Science/8/Focus on Physical Science
1.0 The velocity of an object is the rate of change of its position. As a basis for understanding this concept: a. Students know position is defined in relation to some choice of a standard reference point and a set of reference directions. b. Students know that average speed is the total distance traveled divided by the total time elapsed and that the speed of an object along the path traveled can vary. c. Students know how to solve problems involving distance, time, and average speed. d. Students know the velocity of an object must be described by specifying both the direction and the speed of the object. e. Students know changes in velocity may be due to changes in speed, direction, or both. f. Students know how to interpret graphs of position versus time and graphs of speed versus time for motion in a single direction.
2.0 Unbalanced forces cause changes in velocity. As a basis for understanding this concept: a. Students know a force has both direction and magnitude. b. Students know when an object is subject to two or more forces at once, the result is the cumulative effect of all the forces. c. Students know when the forces on an object are balanced, the motion of the object does not change. d. Students know how to identify separately the two or more forces that are acting on a single static object, including gravity, elastic forces due to tension or compression in matter, and friction. e. Students know that when the forces on an object are unbalanced, the object will change its velocity (that is, it will speed up, slow down, or change direction). f. Students know the greater the mass of an object, the more force is needed to achieve the same rate of change in motion. g. Students know the role of gravity in forming and maintaining the shapes of planets, stars, and the solar system.
 
BRIEF DESCRIPTION
Students will learn the basic engineering issues related to helmet design, specifically, they will learn about the physics of collisions and the biomechanics considerations of design. After learning about the basic principles, students will identify and solve a design challenges, create a poster representation of their solutions, and present them their peers. Finally students will learn about the dangers of not wearing a helmet in certain sports, and explore the reasons that people do not wear helmets.
 
PROCEDURES
 
Goal(s):
Students will learn about basic physics and biomechanical aspects of helmet design. As a class, the design parameters will be created and students will make a two-dimensional sketch of their design idea and a written description. Students will learn about the risks of not wearing helmets and create ways to encourage others to wear helmets.
 
Specific Objectives:
Students will be able to:
  1. Identify that the helmet is the most important piece of safety equipment in the winter Olympics and many other sports.
  2. Describe how the helmet absorbs and dissipates energy in a collision.
  3. List at least 3 functional performance parameters for a helmet.
  4. Create a solution strategy for a helmet design challenge.
  5. Present and explain their design solutions to the class.
  6. List at least 2 common reasons why people do not wear bicycle helmets.
 
Required Materials:
At least few example safety helmets (baseball, football, hockey, bicycle, motorcycle, ski, etc.), styrofoam block, 5 pound weight, poster board or large paper (11 x 17 or larger), pencils, erasers, and markers or colored pencils.
 
Anticipatory Set (Lead-in):
Raise your hand if you have ever played hockey, been on a motorcycle, skied, skateboarded, been snowboarding, etc.?

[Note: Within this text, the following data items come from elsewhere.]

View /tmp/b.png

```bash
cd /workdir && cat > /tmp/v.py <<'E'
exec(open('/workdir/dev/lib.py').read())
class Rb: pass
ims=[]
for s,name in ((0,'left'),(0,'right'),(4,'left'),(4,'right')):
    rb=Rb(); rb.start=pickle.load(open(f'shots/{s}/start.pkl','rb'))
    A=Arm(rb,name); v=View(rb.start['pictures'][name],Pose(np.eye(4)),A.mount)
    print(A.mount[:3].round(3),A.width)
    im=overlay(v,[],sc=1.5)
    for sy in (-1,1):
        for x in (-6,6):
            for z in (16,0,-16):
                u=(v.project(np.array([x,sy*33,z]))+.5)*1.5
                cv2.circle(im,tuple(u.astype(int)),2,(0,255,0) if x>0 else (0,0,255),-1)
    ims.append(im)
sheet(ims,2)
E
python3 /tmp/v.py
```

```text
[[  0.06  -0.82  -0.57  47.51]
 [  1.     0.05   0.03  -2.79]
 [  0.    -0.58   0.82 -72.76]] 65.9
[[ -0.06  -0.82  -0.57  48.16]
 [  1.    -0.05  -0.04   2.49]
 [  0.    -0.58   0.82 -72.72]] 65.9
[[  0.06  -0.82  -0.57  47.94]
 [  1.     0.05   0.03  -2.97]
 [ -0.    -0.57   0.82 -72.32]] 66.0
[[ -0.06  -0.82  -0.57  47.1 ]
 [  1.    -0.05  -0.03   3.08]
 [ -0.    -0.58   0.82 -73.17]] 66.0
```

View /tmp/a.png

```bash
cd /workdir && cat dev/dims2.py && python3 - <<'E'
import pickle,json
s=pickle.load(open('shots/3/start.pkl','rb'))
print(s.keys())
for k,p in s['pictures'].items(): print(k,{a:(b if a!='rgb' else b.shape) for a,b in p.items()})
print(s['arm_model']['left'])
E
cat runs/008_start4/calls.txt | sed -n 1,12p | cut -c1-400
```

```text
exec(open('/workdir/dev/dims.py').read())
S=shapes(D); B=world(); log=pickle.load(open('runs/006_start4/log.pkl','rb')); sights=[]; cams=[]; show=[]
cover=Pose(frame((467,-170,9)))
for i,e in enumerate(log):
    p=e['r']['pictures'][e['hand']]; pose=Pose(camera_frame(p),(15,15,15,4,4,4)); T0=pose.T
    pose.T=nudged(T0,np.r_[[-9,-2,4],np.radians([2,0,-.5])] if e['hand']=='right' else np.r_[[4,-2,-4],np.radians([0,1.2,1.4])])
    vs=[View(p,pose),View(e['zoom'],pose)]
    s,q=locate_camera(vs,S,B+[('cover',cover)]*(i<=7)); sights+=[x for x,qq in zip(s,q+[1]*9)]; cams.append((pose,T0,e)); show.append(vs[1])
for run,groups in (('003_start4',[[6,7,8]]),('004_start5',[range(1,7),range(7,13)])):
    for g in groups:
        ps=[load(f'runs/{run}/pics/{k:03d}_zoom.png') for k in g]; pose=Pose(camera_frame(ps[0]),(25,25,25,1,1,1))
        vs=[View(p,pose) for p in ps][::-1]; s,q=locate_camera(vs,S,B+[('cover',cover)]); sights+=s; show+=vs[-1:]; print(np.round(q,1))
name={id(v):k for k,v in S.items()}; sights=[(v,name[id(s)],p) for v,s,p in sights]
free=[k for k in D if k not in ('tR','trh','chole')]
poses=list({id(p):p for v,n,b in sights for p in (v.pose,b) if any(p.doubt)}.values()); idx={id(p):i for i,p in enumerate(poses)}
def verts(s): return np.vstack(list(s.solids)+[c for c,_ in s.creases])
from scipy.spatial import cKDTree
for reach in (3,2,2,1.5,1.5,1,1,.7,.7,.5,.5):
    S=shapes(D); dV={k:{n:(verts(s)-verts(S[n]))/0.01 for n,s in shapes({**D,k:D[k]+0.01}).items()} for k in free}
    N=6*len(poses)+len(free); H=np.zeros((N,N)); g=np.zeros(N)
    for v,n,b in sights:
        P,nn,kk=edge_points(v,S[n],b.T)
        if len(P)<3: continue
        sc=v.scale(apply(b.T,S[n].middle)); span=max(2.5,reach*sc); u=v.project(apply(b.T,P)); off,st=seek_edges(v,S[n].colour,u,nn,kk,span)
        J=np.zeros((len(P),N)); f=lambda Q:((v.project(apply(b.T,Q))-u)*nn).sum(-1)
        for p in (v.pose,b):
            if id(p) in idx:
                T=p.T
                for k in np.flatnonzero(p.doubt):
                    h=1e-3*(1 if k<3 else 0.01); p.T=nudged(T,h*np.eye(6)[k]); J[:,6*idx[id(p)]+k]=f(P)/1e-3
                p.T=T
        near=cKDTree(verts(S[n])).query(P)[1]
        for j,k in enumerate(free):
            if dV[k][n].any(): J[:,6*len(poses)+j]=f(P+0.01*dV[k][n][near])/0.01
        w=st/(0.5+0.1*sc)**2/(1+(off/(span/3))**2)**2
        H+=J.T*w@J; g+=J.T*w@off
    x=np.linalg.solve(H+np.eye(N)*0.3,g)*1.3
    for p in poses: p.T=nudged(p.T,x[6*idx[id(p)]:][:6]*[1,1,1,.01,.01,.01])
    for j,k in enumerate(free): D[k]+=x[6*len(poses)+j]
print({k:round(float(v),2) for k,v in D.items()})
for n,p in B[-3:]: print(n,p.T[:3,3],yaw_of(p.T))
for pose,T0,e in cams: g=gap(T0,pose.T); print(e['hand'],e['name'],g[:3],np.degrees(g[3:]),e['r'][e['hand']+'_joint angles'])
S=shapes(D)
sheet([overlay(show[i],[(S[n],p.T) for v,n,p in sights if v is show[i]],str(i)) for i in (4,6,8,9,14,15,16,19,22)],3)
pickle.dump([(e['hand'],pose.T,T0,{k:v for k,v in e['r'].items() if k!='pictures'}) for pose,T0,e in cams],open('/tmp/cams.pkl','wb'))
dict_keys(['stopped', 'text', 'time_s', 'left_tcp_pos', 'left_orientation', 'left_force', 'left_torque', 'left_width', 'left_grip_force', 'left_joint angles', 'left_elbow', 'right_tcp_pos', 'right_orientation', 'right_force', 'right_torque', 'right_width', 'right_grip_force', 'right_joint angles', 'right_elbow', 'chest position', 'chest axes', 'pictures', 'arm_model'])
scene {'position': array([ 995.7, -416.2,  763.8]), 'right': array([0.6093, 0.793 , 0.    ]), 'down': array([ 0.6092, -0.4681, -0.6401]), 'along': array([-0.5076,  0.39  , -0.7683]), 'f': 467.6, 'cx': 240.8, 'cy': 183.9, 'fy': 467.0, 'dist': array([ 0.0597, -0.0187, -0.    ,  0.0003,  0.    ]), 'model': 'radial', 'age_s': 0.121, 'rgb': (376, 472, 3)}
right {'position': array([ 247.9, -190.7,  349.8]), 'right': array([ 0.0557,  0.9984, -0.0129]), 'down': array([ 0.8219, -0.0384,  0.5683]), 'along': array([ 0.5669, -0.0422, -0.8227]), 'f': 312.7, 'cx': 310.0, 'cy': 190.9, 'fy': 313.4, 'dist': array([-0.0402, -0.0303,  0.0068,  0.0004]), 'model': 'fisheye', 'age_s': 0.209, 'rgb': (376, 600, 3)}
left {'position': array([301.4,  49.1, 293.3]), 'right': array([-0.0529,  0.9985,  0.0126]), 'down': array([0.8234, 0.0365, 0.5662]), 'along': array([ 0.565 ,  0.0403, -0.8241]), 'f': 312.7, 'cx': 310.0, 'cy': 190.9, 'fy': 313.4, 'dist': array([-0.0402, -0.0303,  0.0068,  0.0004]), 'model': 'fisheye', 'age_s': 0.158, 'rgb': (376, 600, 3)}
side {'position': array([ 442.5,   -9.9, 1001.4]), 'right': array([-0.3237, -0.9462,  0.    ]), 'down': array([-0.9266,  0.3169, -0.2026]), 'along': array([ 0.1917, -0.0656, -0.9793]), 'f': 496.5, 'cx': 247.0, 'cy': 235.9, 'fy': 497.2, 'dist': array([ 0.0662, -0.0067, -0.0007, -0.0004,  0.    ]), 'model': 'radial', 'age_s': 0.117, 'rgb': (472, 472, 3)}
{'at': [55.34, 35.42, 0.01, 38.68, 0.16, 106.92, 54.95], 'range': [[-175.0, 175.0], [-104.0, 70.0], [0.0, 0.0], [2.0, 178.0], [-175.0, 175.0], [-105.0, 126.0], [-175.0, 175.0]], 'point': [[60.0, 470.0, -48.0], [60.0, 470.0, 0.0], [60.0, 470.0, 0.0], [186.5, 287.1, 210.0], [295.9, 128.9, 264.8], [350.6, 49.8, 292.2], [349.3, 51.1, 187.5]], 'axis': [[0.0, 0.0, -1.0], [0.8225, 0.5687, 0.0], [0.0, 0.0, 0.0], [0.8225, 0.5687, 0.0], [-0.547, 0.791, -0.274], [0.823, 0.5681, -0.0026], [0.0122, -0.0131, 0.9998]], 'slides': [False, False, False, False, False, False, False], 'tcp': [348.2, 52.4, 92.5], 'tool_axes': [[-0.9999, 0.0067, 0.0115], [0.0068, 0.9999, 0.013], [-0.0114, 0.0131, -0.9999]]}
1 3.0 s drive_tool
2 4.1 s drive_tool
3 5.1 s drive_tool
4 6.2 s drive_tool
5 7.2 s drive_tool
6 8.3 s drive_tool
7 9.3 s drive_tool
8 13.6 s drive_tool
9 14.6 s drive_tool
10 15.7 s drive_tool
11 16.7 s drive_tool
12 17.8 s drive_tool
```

Raise your hand if you have ever been injured doing any of these activities?

Today’s lesson will cover some of the basics of safety equipment in winter Olympic sports and particularly focus on the most important piece of equipment. Pair-Share with your neighbor to see if you can agree as to what is the most important piece of safety gear.

At this point, bring the conversation to bicycling and ask students for a show of hands of everyone who either rides a bicycle or plans to at some point in their life. Now ask them the following questions and discuss the answers:

Does anyone know how many people might die in a year due to bicycle accidents?
• Most years close to 1000 bicyclists die on U.S. roads.

Do bicycle helmets actually help prevent fatalities?
• Non-helmeted riders are 14 times more likely to be involved in a fatal crash than helmeted riders.
• Head injuries account for more than 60 percent of bicycle-related deaths.
• A very high percentage of cyclists' brain injuries can be prevented by a helmet, estimated by different studies at anywhere from 45 to 88 per cent
(Source: http://www.bhsi.org)
 
Lesson Plan Procedure:



Note: This lesson assumes some familiarity with energy concepts such as kinetic energy and dissipated energy. If students are not familiar with these terms then they should be clarified before watching the video.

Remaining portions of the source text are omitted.